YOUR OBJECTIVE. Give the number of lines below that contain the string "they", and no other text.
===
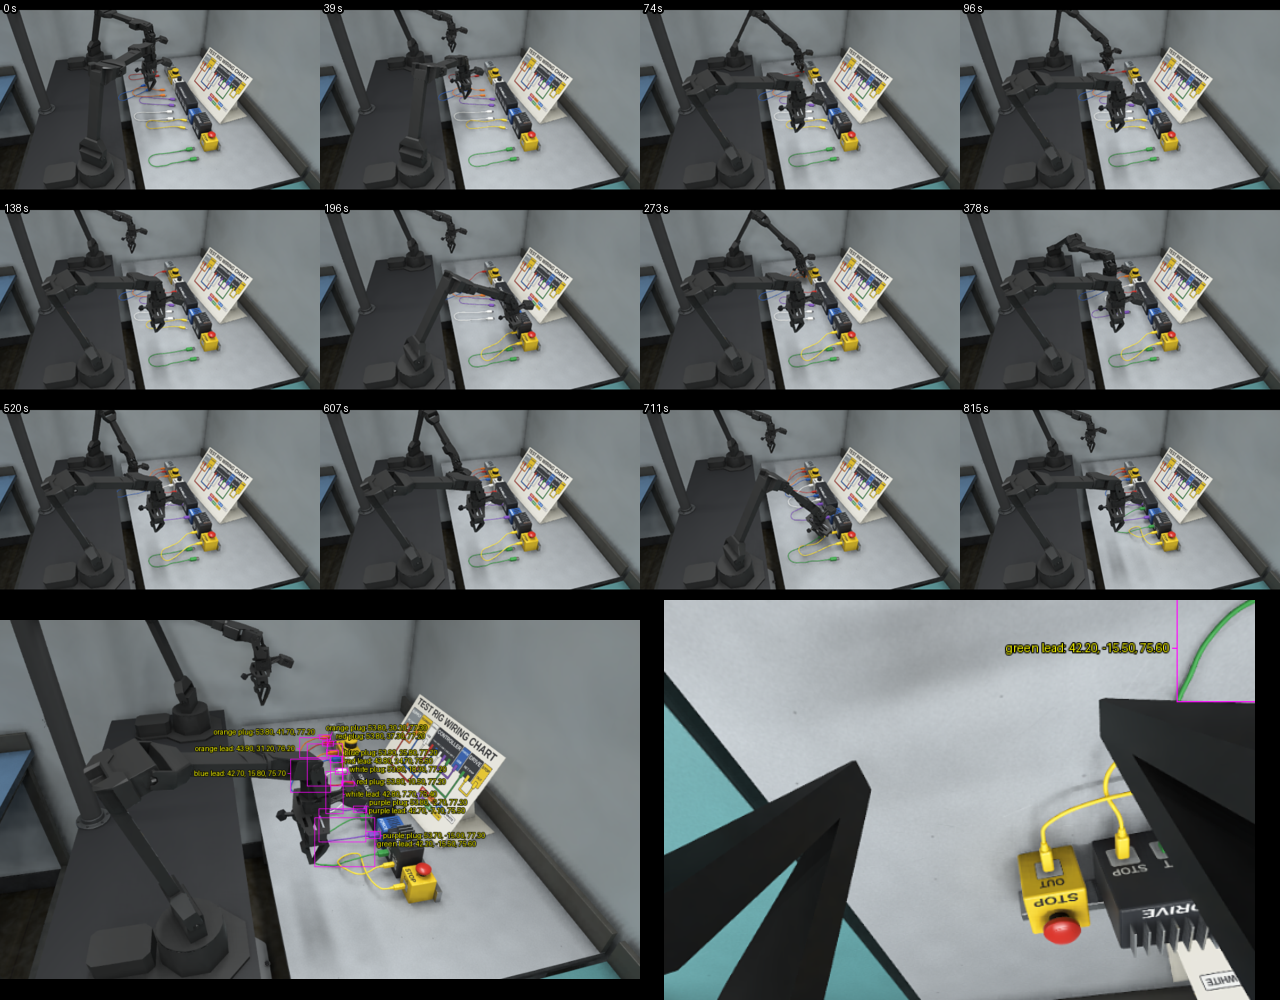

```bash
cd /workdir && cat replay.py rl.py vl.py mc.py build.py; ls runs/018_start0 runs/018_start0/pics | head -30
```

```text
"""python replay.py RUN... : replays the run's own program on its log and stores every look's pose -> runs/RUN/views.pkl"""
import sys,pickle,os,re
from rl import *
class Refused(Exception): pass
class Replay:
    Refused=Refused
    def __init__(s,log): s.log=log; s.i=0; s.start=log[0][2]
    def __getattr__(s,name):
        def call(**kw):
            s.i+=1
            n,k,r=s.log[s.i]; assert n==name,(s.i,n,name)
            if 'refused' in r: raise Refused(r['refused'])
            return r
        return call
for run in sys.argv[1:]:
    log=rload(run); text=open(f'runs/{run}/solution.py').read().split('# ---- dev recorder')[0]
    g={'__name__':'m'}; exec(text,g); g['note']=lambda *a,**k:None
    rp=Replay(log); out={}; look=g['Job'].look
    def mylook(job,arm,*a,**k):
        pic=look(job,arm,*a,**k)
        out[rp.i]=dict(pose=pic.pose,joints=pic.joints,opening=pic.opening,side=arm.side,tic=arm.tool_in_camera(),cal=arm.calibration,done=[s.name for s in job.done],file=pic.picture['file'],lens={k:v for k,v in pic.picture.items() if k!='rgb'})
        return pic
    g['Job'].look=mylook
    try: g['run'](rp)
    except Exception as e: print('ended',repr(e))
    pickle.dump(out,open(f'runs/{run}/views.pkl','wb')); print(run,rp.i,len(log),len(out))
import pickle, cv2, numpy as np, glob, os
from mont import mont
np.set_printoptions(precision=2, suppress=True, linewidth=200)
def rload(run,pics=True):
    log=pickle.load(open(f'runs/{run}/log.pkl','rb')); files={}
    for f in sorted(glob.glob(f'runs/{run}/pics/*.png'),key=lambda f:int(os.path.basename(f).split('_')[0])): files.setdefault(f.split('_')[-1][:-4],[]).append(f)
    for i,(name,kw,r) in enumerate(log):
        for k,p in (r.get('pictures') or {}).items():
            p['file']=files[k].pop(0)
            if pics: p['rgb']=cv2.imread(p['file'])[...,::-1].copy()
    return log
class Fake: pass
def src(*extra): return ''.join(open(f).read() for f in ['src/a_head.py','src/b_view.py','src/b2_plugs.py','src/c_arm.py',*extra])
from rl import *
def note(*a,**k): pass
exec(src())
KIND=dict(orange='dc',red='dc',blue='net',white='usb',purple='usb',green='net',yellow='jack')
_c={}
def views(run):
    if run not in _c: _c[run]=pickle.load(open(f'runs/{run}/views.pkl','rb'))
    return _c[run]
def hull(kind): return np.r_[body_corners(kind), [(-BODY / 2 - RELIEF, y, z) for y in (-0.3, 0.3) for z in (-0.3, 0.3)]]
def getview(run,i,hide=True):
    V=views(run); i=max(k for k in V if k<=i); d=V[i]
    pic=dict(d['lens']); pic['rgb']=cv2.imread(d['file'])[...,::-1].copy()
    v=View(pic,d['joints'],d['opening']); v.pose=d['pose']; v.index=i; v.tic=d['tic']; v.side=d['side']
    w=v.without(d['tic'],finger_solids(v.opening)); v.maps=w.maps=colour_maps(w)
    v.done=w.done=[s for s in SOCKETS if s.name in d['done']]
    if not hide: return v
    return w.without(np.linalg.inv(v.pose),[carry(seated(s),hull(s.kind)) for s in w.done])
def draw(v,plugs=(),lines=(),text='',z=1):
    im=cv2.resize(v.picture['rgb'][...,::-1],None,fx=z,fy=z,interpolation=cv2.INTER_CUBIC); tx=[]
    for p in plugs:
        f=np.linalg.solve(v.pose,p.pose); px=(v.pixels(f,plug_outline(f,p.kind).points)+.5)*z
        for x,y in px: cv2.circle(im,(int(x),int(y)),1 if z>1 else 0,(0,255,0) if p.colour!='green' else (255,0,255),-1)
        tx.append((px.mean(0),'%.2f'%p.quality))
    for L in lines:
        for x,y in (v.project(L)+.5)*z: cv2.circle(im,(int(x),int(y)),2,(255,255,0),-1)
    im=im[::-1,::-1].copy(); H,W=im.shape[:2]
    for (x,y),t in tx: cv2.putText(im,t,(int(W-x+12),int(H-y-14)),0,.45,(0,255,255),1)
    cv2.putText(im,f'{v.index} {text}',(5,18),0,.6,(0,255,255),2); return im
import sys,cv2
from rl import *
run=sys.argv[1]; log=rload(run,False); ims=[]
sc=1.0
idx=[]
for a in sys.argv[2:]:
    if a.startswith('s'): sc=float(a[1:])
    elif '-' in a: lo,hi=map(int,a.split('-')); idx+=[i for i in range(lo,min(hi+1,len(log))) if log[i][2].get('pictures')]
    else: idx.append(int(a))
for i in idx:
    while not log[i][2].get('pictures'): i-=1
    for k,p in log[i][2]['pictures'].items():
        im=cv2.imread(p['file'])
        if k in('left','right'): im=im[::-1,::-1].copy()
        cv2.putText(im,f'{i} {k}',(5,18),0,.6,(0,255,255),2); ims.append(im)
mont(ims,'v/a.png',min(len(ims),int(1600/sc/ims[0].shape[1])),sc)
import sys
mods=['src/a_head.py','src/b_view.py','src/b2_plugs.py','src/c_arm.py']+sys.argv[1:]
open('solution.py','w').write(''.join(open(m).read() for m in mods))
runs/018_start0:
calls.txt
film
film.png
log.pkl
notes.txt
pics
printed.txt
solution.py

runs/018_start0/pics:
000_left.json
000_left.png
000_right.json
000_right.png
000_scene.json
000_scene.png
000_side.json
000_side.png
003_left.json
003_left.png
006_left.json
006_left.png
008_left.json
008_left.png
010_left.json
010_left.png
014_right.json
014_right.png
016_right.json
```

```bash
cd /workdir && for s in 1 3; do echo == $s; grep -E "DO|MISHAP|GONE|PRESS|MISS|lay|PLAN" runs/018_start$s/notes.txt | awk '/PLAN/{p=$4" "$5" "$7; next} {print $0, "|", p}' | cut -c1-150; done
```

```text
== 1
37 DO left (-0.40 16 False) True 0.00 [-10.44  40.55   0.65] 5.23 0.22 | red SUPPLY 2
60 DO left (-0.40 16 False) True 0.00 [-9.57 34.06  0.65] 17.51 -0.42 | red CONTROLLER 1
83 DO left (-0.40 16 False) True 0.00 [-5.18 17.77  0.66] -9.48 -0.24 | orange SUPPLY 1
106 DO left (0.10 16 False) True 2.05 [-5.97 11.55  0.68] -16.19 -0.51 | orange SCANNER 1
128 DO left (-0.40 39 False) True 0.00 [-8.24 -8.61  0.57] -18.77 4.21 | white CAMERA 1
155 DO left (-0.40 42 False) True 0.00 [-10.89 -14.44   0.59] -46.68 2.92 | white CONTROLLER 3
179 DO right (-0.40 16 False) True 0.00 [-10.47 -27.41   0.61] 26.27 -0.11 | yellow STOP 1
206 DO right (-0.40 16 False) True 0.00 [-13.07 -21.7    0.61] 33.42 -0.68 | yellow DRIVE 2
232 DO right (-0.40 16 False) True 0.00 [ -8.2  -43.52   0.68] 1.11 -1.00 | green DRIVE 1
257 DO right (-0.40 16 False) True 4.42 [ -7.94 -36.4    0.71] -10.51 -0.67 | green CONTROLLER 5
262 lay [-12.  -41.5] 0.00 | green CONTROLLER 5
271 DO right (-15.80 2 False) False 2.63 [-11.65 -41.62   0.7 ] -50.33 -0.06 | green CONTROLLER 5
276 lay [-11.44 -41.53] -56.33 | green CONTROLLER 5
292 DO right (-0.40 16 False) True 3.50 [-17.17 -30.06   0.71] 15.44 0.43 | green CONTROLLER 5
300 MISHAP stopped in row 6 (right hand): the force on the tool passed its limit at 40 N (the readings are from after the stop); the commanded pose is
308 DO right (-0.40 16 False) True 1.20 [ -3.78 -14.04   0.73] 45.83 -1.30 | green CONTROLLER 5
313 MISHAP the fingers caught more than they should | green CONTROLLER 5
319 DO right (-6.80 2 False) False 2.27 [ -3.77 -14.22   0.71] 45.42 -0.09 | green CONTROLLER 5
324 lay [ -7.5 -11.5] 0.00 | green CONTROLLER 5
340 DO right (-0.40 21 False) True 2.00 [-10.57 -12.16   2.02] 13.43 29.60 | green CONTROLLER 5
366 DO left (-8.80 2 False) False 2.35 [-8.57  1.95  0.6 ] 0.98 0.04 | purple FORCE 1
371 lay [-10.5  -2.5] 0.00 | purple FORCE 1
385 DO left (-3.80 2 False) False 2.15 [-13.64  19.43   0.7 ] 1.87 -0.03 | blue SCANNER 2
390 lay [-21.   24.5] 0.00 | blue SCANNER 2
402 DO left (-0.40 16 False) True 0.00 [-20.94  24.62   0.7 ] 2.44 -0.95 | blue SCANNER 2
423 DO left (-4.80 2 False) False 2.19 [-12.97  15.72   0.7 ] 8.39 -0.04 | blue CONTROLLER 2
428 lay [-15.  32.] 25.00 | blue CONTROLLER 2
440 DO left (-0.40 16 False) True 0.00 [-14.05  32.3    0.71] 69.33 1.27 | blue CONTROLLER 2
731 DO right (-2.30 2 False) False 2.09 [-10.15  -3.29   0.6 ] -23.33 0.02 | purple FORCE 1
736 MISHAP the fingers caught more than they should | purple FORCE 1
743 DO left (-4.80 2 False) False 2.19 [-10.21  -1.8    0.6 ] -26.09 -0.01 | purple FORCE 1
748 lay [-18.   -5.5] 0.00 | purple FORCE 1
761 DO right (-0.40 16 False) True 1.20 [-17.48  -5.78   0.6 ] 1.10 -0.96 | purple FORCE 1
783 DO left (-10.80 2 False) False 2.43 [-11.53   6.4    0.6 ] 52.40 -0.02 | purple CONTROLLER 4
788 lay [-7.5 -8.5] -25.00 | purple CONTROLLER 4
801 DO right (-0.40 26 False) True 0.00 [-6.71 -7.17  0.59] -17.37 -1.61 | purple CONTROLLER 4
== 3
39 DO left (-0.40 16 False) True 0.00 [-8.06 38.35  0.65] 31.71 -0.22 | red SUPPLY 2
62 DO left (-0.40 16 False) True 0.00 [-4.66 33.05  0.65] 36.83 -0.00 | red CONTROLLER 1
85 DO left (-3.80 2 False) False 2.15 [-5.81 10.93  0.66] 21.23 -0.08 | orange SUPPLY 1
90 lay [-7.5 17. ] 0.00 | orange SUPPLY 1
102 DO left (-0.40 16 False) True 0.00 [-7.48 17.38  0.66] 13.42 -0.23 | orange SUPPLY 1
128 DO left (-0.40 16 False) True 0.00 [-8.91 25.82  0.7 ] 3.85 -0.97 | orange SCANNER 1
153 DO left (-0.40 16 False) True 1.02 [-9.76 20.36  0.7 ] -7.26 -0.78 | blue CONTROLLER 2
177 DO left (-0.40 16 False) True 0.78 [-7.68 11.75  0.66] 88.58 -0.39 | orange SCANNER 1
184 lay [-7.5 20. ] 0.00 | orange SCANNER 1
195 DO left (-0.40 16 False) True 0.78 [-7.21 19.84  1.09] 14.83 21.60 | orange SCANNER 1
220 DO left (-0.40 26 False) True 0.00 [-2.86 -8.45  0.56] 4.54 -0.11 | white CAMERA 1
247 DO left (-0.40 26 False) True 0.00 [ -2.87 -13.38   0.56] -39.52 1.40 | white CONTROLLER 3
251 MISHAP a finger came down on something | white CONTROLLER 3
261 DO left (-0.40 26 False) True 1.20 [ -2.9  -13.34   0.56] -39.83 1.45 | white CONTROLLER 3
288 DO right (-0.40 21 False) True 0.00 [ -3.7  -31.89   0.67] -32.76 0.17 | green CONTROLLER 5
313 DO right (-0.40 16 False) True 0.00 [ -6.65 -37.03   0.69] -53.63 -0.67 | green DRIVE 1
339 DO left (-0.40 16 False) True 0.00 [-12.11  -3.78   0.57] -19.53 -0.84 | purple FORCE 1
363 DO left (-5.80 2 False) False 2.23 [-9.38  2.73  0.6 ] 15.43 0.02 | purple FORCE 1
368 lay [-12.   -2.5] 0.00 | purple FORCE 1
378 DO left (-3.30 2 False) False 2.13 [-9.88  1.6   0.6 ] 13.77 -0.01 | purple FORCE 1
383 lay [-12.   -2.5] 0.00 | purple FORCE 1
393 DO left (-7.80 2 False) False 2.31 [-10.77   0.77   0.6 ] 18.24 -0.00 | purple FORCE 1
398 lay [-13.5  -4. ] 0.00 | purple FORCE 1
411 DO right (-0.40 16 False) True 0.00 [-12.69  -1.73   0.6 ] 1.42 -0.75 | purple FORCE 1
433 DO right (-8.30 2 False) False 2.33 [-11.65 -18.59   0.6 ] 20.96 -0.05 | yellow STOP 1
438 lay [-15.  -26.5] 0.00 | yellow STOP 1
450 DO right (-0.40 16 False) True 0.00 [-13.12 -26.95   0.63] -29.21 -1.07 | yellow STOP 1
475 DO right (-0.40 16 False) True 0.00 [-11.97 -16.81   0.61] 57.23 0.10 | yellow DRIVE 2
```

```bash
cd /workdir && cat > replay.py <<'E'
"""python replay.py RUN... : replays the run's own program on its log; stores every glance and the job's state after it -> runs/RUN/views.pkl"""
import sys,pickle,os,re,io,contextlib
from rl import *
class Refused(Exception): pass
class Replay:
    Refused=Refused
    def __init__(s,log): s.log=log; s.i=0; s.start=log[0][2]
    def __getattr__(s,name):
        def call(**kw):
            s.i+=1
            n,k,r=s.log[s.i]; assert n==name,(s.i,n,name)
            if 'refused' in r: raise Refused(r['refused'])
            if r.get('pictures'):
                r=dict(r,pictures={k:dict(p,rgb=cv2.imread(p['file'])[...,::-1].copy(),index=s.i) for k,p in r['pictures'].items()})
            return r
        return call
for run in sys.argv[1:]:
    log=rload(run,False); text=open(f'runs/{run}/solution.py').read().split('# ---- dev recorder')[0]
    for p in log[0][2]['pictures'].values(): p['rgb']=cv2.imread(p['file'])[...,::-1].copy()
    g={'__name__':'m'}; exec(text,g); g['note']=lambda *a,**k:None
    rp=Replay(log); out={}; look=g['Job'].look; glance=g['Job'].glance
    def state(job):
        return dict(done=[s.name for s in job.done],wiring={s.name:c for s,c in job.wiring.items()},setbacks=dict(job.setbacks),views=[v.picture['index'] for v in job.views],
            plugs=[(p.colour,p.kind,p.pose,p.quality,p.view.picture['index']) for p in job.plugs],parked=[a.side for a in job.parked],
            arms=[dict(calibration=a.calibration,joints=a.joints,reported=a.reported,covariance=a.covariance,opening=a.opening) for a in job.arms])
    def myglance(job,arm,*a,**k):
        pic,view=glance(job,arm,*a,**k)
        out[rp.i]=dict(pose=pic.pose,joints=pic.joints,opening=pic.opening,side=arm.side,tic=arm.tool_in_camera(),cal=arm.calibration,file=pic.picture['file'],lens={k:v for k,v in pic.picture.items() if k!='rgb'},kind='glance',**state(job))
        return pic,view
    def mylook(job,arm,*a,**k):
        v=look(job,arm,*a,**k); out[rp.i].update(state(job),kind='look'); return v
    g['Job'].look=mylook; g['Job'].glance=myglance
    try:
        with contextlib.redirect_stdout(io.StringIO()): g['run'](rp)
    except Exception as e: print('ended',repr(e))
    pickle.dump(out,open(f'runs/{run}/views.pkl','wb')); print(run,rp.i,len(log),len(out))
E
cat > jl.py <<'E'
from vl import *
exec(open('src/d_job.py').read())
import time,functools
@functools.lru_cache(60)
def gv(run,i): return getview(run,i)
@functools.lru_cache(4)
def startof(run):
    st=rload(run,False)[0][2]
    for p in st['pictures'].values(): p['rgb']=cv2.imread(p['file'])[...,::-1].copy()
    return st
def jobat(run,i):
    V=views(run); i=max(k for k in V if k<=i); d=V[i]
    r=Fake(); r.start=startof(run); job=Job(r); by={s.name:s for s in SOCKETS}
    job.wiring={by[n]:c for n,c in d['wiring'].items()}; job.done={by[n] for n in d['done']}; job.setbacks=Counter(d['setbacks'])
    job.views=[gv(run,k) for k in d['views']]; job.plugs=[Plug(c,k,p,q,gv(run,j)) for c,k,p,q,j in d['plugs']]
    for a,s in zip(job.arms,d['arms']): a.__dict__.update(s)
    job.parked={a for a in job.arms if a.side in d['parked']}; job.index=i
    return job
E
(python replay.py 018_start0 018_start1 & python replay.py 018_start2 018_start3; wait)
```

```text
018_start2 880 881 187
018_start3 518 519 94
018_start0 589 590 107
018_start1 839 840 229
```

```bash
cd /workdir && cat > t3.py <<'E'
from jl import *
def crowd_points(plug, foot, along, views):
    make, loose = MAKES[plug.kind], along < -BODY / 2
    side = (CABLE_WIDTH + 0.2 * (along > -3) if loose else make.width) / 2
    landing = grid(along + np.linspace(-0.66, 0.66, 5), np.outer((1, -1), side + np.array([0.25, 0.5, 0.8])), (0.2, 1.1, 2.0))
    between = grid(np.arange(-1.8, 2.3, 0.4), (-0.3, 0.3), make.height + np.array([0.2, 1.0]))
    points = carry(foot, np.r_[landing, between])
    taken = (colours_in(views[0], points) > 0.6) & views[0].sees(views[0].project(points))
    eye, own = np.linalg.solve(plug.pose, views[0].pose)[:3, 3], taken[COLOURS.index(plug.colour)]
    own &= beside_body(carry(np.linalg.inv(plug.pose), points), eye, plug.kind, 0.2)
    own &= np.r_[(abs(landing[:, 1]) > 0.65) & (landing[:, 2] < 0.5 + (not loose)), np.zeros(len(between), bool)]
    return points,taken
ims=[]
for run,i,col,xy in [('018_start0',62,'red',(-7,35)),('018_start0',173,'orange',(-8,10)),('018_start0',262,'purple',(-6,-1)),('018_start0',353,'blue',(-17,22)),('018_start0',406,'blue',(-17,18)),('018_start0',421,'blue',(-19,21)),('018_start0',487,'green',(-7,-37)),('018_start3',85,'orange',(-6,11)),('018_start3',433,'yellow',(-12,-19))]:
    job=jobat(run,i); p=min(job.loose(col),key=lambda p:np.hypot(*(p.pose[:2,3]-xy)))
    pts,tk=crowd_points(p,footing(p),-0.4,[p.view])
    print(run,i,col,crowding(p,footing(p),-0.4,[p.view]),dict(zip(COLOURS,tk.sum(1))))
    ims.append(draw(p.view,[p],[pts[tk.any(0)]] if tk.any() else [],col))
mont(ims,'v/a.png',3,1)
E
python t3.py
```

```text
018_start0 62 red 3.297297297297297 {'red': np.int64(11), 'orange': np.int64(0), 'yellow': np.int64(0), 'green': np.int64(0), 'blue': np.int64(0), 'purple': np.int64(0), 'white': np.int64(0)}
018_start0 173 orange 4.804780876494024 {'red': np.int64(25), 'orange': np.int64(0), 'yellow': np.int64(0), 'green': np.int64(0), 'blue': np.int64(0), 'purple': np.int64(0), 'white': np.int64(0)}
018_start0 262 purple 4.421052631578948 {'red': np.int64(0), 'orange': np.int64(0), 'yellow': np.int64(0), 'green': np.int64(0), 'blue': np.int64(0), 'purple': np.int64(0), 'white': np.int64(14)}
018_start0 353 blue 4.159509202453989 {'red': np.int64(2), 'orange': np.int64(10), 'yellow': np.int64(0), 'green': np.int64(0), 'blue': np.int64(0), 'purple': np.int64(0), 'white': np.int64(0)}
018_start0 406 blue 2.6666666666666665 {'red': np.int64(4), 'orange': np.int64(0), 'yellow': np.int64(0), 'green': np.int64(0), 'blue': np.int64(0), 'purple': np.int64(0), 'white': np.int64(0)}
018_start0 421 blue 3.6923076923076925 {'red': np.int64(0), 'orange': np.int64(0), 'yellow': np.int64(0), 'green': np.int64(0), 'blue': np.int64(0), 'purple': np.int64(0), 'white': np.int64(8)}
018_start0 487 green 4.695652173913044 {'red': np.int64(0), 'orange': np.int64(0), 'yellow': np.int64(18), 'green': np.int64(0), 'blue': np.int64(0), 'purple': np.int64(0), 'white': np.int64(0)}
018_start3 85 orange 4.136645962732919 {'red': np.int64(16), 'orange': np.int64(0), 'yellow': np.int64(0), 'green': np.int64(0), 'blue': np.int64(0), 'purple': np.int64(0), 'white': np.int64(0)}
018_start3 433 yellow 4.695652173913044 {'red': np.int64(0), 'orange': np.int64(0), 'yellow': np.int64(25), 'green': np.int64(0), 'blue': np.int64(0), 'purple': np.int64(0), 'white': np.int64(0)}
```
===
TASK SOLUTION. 2